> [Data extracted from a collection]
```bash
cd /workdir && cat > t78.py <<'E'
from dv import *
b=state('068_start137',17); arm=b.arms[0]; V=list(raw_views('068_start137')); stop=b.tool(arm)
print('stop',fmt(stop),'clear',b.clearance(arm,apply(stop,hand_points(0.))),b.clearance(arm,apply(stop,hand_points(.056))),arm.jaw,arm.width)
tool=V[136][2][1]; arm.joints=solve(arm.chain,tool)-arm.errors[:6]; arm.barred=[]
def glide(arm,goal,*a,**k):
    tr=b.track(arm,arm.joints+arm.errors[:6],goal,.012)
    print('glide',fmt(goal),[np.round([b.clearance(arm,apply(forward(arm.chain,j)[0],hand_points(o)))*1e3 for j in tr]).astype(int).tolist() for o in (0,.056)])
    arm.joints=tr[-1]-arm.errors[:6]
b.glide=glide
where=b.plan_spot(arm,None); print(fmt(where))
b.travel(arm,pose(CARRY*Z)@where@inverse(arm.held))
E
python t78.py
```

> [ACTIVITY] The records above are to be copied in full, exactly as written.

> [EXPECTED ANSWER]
```bash
cd /workdir && cat > t78.py <<'E'
from dv import *
b=state('068_start137',17); arm=b.arms[0]; V=list(raw_views('068_start137')); stop=b.tool(arm)
print('stop',fmt(stop),'clear',b.clearance(arm,apply(stop,hand_points(0.))),b.clearance(arm,apply(stop,hand_points(.056))),arm.jaw,arm.width)
tool=V[136][2][1]; arm.joints=solve(arm.chain,tool)-arm.errors[:6]; arm.barred=[]
def glide(arm,goal,*a,**k):
    tr=b.track(arm,arm.joints+arm.errors[:6],goal,.012)
    print('glide',fmt(goal),[np.round([b.clearance(arm,apply(forward(arm.chain,j)[0],hand_points(o)))*1e3 for j in tr]).astype(int).tolist() for o in (0,.056)])
    arm.joints=tr[-1]-arm.errors[:6]
b.glide=glide
where=b.plan_spot(arm,None); print(fmt(where))
b.travel(arm,pose(CARRY*Z)@where@inverse(arm.held))
E
python t78.py
```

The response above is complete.